Not even apparent acts of generosity and bravery count for much if love is not the source (13:3). In 13:4-7 Paul gives us a timeless summary. Does love really believe or endure all things? Perhaps a better interpretation says that love is unrestrained in its willingness to do all these things. The notion that love means the afflicted and violated should just put up with everything is anything but loving. There are other dangers. If love becomes an ideal, then a set of guidelines, and then a set of rules, we are in danger of creating a series of "oughts", which will mostly end up either being discarded as unrealistic ideals or being directly counterproductive because they tie people up in guilt. While we can make conscious decisions to act in ways that express love and care, ultimately love seeks a deeper motivation. It needs to have a life of its own which flows from within. This is why Paul speaks of the Spirit elsewhere as a fruit (Gal 5:22). Spirituality is about gardening: attending to the plant, the soil and the setting to enable the fruit to be born.

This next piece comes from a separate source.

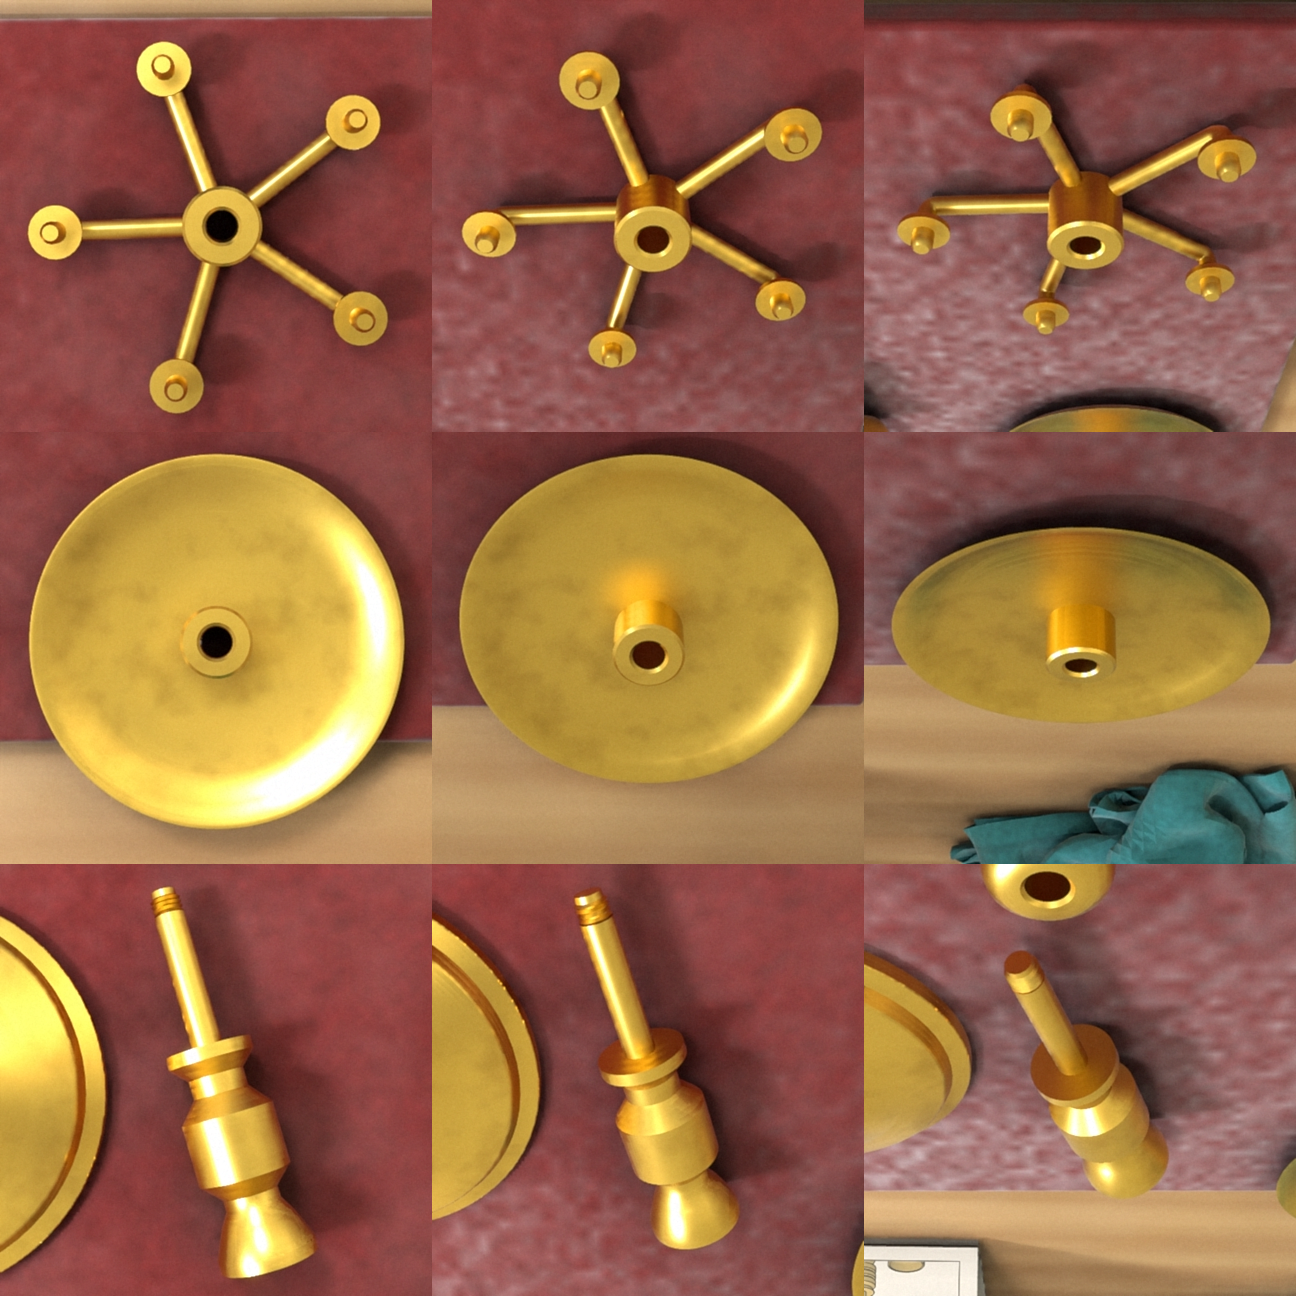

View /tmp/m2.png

The second half of the passage seems only marginally related to love - until we get to 13:13. Paul wants to put other things in their place. Only love really endures (13:8). The point of 13:9-12 is to assert human vulnerability. We have not arrived. So here in 1 Corinthians 13 Paul is trying to bring people down to earth to stop the arrogance. Paul does not need to pretend that he is in control, that he knows everything, that he is superior. It is OK to be a human being who still has a long way to go. In this way Paul is at least preparing the kind of soil in which love might have a chance to take root. It often can't get much of a start until we acknowledge our need of it.

4) Thought Exercise

Is love the source of our outreach efforts?

How can we grow love to fuel our efforts individually and as a community?